И это было только начало.

Этот вой мёртвых в мозгу являл ему, как всё было.

Так он потерял дочь, которой тогда было лет, наверное, десять – одиннадцать, юный мозг сдался влияниям матери, ведь она всегда ближе ребёнку, чем донор-отец. Особенно, если он болен, козёл и ни на что не годен. А ведь с рождением, пусть таким и не запланированным доченьки, им удалось наскрести достаточно денег на двухкомнатную квартиру улучшенной планировки. Основную часть затрат покрыла продажа однушки Эрика, недостающую часть внесла его же мама. Но где это всё?

Эрик, рыдая, полз вперёд, в каком-то исступлении он вскарабкался на засаленное бурое кресло, принадлежавшее к одному с диваном некогда богатому гарнитуру.

Не помня себя, он начал царапать не сгибающимися синюшными пальцами обои.

Орган выл и стонал тысячами голосов в унисон.

– А знаешь, почему ты его слышишь? – вдруг раздался в голове у Эрика спокойный глас деда. – Всё потому, что они, так сказать, твои родственники, браться по высохшей крови – вы все мертвы!

Не может быть!

Тут он осознал, что все люди, все кого он встречал так или иначе в разных местах представлялись ему нечёткими силуэтами с вовсе уж смазанными кисточкой усталого художника лицами. Все, кроме деда.

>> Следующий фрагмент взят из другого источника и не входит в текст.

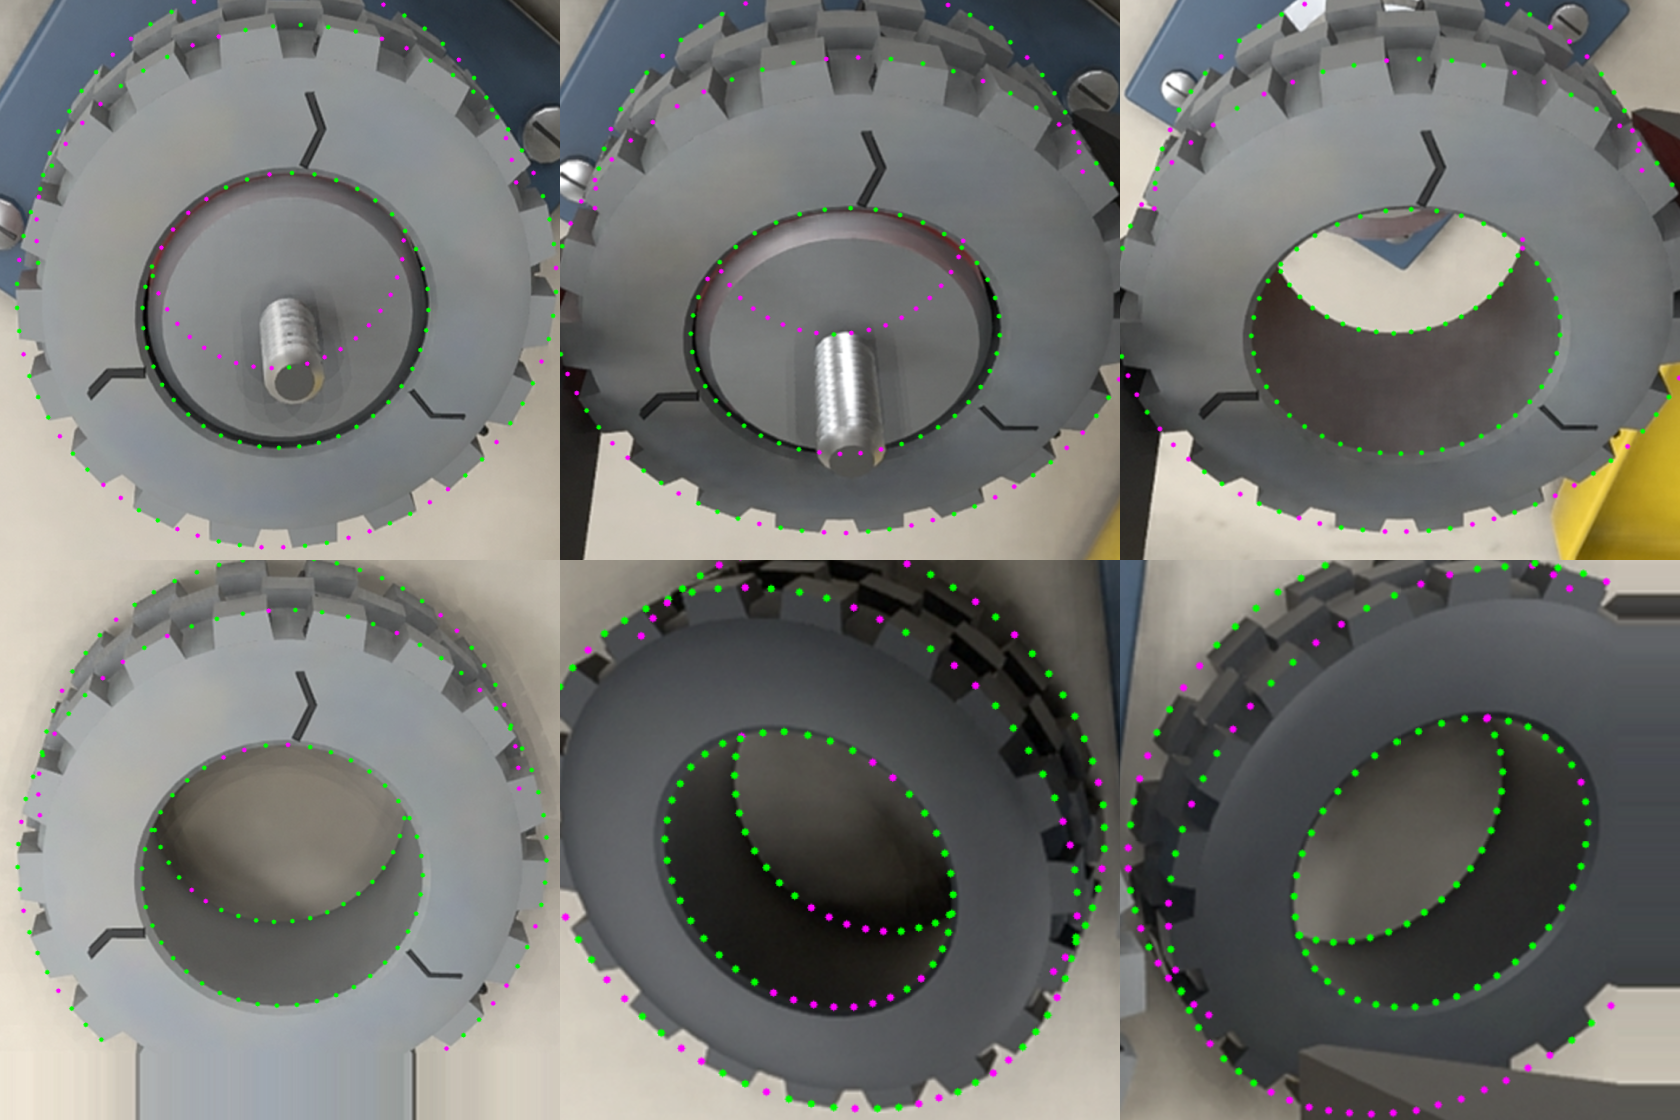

Эрик всхлипнул и нажал сильнее, и из-под обоев потекла кровь. Но она не принадлежала ему, он в остервенении драл когтями тонкую кожуру бумаги, а затем цемент под ней, именно тот и кровоточил.

Оставляя полосу за полосой прорех в стенах постылого дома-ловушки он всё драл и драл, и текла кровь.

Вконец обессилив, Эрик тяжело опустился на колени в лужу бордовой тягучей жидкости. И хор мёртвых поведал ему развязку той истории…

С воем низкочастотным и гулом пришло понимание, словно взорвались плотины в зашоренном мозгу.

Она звонила на мобильный Эрика и всячески, как обычно, поносила его, но в этот раз в каждодневных истериках супруги прозвучала новая резкая, как порвавшаяся струна, нотка. По её словам выходило, что ей настолько осточертела такая вот жизнь, что вот прямо сейчас она готова броситься под колёса первой проезжающей машины. В другой раз это был поезд, когда, стоя на перроне, она уже готовилась сделать шаг навстречу. Она очень хорошо знала, что, не смотря на презрение к собственному полурастительному существованию, фактически потери живой дочери и отсутствию уже давно нормальных отношений, он всё ещё продолжал любить её. А ещё он так удачно верил в Бога, и просто не простит себе, если на его совесть ляжет ещё и такая вина. Посему, когда по прошествии месяца он всё ещё оставался обузой, ему был поставлен следующий ультиматум: он оставляет квартиру ей и уходит в монастырь, замаливать грехи, ведь суть их его болезнь; иначе она кончает жизнь самоубийством, а дочку отправит перед этим на свою историческую родину, в зону отчуждения, подвергшуюся в своё злосчастное время радиоактивному заражению после Чернобыльской катастрофы, когда на землю пала звезда и имя ей было – полынь. Там всё ещё проживали её порядком деградировавшие родители, да, дескать, пусть она там и сгниёт заживо с ними, назло ему, бесполезному уроду.